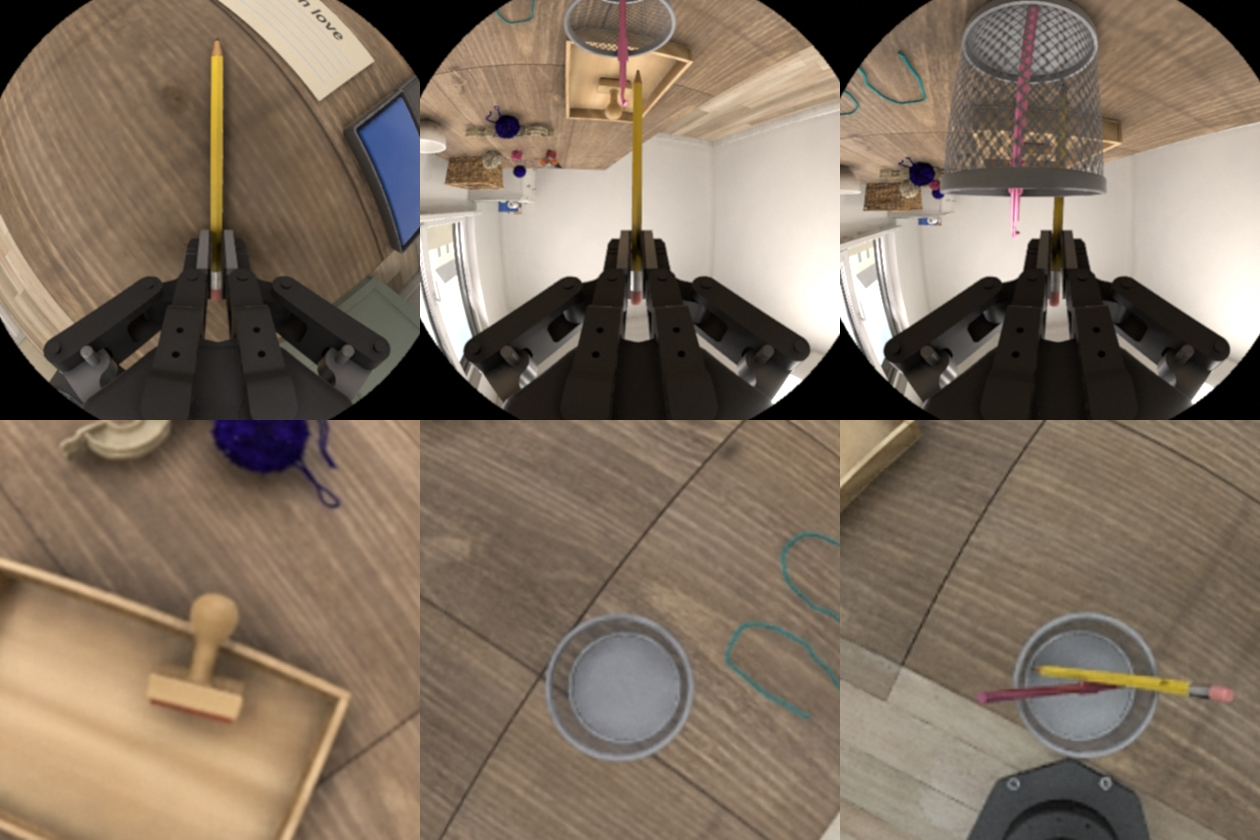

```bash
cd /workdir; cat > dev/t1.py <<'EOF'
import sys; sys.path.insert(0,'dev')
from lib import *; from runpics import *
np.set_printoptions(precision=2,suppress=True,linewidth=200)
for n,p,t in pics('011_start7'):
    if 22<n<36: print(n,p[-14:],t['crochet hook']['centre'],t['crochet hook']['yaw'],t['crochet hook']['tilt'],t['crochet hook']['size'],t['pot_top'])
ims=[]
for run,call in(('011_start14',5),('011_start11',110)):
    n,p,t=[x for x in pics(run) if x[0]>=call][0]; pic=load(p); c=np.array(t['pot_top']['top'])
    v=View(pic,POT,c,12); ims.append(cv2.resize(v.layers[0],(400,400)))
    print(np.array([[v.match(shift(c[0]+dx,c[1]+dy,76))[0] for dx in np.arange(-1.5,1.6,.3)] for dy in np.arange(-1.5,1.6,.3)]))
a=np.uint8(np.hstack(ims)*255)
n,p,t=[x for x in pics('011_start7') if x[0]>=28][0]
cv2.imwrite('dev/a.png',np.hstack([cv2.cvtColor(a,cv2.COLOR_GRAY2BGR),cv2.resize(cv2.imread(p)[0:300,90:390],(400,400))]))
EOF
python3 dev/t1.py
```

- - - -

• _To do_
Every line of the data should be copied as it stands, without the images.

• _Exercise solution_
```bash
cd /workdir; cat > dev/t1.py <<'EOF'
import sys; sys.path.insert(0,'dev')
from lib import *; from runpics import *
np.set_printoptions(precision=2,suppress=True,linewidth=200)
for n,p,t in pics('011_start7'):
    if 22<n<36: print(n,p[-14:],t['crochet hook']['centre'],t['crochet hook']['yaw'],t['crochet hook']['tilt'],t['crochet hook']['size'],t['pot_top'])
ims=[]
for run,call in(('011_start14',5),('011_start11',110)):
    n,p,t=[x for x in pics(run) if x[0]>=call][0]; pic=load(p); c=np.array(t['pot_top']['top'])
    v=View(pic,POT,c,12); ims.append(cv2.resize(v.layers[0],(400,400)))
    print(np.array([[v.match(shift(c[0]+dx,c[1]+dy,76))[0] for dx in np.arange(-1.5,1.6,.3)] for dy in np.arange(-1.5,1.6,.3)]))
a=np.uint8(np.hstack(ims)*255)
n,p,t=[x for x in pics('011_start7') if x[0]>=28][0]
cv2.imwrite('dev/a.png',np.hstack([cv2.cvtColor(a,cv2.COLOR_GRAY2BGR),cv2.resize(cv2.imread(p)[0:300,90:390],(400,400))]))
EOF
python3 dev/t1.py
```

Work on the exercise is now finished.